Years later, this girl, her husband (she was now married), and her two children began attending my church in California. They began coming weekly, getting involved. In a short time, we were able to pick back up where we had left off. This friend told me, "When we used to hang out in 2004, that was the best year of my whole life." Wow, God had used a year when I was struggling myself, and even made mistakes in my discipleship, to plant seeds in this friend that would later bring her whole family to our church and into service there. So much fruit came out of the hardest times of my life. The times when I could barely carry on. The times when I felt like my heart was breaking inside of me, and it took everything I had inside to keep going. God is the One who did this, not me. I take no credit. I just stand amazed that our God can redeem anything!
First Thessalonians 5:24 says, "Faithful is Him that calleth you, who also will do it." I definitely experienced that. I certainly wasn't at my best in the early 2000's when these experiences happened. But God was faithful, and He did it! He produced great fruit.
One of the passages that kept me going back when things were really dark, especially in 2002, was Second Corinthians 4:8-9, in the Living Bible. "We are pressed on every side by troubles, but not crushed and broken. We are perplexed because we don't know why things happen as they do, but we don't give up and quit. We are hunted down, but God never abandons us. We get knocked down, but we get up and keep going."

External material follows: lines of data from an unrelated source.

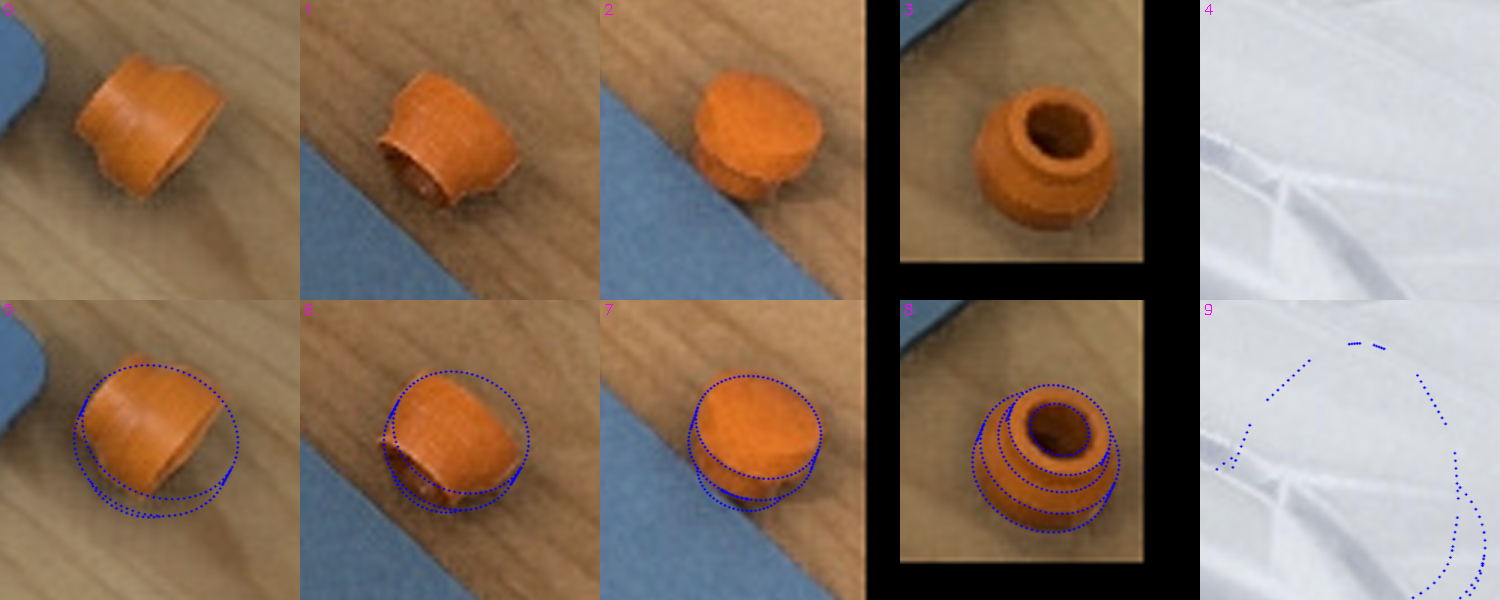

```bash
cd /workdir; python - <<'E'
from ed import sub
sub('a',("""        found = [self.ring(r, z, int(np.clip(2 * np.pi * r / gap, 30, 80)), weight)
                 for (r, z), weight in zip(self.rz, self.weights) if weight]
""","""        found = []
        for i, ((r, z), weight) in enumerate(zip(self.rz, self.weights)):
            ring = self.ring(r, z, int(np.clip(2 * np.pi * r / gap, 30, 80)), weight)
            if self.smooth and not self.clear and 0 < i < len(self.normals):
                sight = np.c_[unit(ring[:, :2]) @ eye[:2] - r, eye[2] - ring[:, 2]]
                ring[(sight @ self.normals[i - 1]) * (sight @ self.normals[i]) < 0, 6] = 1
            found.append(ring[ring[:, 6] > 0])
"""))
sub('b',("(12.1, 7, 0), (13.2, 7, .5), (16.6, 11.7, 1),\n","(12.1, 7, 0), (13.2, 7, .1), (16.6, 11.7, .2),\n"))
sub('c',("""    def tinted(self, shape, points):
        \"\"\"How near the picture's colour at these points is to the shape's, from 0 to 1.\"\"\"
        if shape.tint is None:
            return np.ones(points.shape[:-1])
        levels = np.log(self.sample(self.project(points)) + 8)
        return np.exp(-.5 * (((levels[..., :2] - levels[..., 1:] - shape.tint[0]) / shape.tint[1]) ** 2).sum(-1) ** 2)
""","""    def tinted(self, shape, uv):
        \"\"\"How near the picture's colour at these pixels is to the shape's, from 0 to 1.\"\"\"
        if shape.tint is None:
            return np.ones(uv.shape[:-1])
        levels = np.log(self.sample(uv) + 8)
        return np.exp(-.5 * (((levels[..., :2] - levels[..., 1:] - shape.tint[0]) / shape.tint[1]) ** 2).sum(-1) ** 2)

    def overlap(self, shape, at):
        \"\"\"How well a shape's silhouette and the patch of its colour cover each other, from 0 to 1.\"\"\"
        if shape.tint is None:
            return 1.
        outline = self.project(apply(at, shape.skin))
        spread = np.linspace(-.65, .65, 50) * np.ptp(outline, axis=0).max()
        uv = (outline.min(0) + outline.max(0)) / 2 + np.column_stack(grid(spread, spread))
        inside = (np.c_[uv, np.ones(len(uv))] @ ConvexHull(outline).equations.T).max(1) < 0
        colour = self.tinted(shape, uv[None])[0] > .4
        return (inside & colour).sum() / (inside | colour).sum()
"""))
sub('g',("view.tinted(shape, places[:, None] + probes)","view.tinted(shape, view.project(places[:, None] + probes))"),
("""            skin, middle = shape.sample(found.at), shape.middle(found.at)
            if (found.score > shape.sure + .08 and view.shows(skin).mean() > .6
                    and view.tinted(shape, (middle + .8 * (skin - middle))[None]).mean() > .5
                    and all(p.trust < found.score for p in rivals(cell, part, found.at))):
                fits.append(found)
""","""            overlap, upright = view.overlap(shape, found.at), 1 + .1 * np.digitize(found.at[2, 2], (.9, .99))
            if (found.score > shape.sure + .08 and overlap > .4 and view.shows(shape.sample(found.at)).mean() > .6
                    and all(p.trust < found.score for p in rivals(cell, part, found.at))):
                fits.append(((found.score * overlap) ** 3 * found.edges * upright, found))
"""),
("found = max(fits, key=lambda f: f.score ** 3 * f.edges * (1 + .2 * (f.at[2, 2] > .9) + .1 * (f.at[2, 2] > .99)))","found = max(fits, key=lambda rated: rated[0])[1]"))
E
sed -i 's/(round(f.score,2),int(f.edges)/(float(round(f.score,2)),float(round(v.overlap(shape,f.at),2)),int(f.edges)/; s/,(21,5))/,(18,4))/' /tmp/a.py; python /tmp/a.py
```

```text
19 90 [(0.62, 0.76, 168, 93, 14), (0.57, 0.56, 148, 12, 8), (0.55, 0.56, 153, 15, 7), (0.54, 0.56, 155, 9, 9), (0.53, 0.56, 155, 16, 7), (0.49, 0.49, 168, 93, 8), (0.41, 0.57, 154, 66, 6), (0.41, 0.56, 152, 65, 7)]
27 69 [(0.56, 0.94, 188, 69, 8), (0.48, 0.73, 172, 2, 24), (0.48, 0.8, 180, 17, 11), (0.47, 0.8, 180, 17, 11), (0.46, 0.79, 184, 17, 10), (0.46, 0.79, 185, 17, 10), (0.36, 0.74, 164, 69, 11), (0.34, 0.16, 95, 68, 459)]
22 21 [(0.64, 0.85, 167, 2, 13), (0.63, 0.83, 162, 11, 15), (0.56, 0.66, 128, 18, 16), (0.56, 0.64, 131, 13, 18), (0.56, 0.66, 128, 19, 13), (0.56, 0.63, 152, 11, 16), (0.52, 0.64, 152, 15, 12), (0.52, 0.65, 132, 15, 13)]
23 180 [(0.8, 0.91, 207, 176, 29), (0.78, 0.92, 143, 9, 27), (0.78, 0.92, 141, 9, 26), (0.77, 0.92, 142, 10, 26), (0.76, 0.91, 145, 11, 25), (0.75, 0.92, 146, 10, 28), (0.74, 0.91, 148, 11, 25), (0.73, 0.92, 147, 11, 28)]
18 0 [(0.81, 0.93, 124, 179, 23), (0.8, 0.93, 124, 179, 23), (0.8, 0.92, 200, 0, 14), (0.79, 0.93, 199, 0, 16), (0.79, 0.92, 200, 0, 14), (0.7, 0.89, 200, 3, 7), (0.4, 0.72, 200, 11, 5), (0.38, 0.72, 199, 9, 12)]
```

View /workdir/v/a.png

Now, in retrospect, I am encouraged when I think about different times of ministry in my life, including these hard times. God was always producing fruit. Second Corinthians 6:3-10 (also in the Living Bible) really speaks about the different conditions of our lives and hearts at different points in ministry. I will close with this challenging passage:
"We try to live in such a way that no one will ever be offended or kept back from finding the Lord by the way we act, so that no one can find fault with us and blame it on the Lord. In fact, in everything we do we try to show that we are true ministers of God. We patiently endure suffering and hardship and trouble of every kind. We have been beaten, put in jail, faced angry mobs, worked to exhaustion, stayed awake through sleepless nights of watching, and gone without food. We have proved ourselves to be what we claim by our wholesome lives and by our understanding of the Gospel and by our patience. We have been kind and truly loving and filled with the Holy Spirit. We have been truthful, with God's power helping us in all we do. All of the godly man's arsenal--weapons of defense, and weapons of attack--have been ours. We stand true to the Lord whether others honor us or despise us, whether they criticize us or commend us. We are honest, but they call us liars. The world ignores us, but we are known to God; we lie close to death, but here we are, still very much alive. We have been injured but kept from death. Our hearts ache, but at the same time we have the joy of the Lord. We are poor, but we give rich spiritual gifts to others. We own nothing, and yet we enjoy everything."